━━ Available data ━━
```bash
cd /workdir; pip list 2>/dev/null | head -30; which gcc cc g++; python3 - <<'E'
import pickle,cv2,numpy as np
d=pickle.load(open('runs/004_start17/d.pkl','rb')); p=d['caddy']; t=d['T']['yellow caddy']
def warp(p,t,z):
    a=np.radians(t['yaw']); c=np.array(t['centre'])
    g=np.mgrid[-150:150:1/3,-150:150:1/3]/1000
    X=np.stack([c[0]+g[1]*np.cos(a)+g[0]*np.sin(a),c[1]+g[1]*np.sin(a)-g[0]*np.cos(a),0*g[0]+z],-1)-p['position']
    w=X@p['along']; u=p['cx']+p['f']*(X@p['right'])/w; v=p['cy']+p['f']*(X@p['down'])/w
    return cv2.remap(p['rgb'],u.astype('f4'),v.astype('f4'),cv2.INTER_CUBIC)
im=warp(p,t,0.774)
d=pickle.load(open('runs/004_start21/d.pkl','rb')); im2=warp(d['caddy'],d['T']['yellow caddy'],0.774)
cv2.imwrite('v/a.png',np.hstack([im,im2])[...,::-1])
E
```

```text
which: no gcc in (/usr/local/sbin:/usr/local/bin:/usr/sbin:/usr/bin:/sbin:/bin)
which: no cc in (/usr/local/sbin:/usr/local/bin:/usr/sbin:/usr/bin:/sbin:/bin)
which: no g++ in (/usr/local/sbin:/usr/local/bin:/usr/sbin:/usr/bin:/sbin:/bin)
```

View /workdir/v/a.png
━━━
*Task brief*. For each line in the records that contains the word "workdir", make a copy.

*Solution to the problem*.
cd /workdir; pip list 2>/dev/null | head -30; which gcc cc g++; python3 - <<'E'
View /workdir/v/a.png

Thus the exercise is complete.